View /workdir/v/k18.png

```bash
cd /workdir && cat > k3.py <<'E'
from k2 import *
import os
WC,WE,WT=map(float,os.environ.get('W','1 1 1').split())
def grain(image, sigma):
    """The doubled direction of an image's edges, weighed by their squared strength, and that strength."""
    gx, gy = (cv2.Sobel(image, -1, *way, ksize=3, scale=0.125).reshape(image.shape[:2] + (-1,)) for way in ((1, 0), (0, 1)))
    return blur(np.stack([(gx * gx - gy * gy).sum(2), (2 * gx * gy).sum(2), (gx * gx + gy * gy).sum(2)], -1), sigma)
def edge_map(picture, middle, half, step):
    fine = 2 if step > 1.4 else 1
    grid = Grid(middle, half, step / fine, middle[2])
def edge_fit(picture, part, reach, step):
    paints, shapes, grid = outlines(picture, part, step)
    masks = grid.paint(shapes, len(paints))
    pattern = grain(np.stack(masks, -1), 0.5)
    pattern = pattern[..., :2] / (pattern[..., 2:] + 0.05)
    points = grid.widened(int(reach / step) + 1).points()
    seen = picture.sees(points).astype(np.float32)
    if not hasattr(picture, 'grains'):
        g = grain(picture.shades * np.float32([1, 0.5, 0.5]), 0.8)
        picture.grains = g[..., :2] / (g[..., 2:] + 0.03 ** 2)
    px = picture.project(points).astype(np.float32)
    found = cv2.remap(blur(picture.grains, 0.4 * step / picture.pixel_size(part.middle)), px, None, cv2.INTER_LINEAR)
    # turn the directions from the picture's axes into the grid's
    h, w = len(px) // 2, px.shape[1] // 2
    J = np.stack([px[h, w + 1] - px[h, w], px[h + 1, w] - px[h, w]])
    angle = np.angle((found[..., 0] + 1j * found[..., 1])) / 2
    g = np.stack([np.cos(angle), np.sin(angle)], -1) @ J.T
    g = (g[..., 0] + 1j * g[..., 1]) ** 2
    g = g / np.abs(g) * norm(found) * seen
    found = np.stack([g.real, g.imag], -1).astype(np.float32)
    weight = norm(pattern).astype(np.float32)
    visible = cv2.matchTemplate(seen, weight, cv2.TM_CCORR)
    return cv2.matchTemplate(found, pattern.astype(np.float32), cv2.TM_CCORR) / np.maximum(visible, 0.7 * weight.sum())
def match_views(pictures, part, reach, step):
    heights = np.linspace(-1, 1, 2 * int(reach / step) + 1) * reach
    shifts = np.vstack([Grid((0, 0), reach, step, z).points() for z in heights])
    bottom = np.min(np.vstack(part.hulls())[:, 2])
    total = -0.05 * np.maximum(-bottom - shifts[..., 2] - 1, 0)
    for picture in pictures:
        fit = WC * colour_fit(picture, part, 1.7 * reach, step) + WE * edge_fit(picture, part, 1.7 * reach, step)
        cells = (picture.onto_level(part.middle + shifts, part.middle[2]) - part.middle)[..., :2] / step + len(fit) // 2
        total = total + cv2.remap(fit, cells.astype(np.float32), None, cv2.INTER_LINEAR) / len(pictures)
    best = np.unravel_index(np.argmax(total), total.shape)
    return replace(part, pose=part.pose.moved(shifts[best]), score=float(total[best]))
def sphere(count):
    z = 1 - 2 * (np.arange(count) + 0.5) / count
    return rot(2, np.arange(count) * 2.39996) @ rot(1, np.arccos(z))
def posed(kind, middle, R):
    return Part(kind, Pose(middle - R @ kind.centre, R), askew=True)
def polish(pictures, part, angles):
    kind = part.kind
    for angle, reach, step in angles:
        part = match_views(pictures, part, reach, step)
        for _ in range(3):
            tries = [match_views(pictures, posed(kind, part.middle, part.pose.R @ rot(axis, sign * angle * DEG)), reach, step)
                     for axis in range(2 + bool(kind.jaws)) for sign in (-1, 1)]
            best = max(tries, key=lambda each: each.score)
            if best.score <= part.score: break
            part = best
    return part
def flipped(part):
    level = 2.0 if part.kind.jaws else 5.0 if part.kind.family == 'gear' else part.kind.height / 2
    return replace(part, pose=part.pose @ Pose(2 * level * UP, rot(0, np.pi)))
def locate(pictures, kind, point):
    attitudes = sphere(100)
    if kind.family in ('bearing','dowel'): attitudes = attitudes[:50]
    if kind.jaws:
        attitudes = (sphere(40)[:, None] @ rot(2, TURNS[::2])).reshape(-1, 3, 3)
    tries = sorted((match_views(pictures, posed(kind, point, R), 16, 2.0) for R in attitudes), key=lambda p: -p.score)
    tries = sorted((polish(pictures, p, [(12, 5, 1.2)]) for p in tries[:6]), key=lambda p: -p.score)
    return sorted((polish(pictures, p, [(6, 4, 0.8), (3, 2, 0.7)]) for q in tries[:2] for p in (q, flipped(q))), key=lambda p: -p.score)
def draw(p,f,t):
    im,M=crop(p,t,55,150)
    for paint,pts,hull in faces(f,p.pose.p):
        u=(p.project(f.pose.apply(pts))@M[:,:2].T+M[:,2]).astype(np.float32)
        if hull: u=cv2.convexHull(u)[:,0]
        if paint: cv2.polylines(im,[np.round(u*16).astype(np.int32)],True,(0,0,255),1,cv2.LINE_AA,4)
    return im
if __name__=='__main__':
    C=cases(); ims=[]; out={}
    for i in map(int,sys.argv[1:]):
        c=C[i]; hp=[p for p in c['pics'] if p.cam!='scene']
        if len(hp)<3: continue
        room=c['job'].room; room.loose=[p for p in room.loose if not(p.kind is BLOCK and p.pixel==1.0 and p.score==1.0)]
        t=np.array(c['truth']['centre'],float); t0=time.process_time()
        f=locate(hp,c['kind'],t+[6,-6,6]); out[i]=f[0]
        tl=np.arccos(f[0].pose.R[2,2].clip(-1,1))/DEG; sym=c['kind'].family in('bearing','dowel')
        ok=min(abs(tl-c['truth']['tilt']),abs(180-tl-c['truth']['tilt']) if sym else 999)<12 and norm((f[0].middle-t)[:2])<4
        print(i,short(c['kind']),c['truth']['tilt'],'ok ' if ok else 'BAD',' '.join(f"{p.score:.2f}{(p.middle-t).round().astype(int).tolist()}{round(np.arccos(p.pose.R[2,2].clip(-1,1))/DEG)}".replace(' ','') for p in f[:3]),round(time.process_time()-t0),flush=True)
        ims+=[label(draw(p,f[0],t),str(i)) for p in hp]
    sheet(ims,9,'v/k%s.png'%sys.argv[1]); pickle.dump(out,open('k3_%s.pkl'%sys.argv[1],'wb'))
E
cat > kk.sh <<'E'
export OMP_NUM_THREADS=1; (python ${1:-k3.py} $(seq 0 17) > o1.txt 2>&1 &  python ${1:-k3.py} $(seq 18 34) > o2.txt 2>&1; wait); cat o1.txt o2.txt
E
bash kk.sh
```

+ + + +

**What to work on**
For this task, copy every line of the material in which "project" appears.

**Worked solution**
    px = picture.project(points).astype(np.float32)
        u=(p.project(f.pose.apply(pts))@M[:,:2].T+M[:,2]).astype(np.float32)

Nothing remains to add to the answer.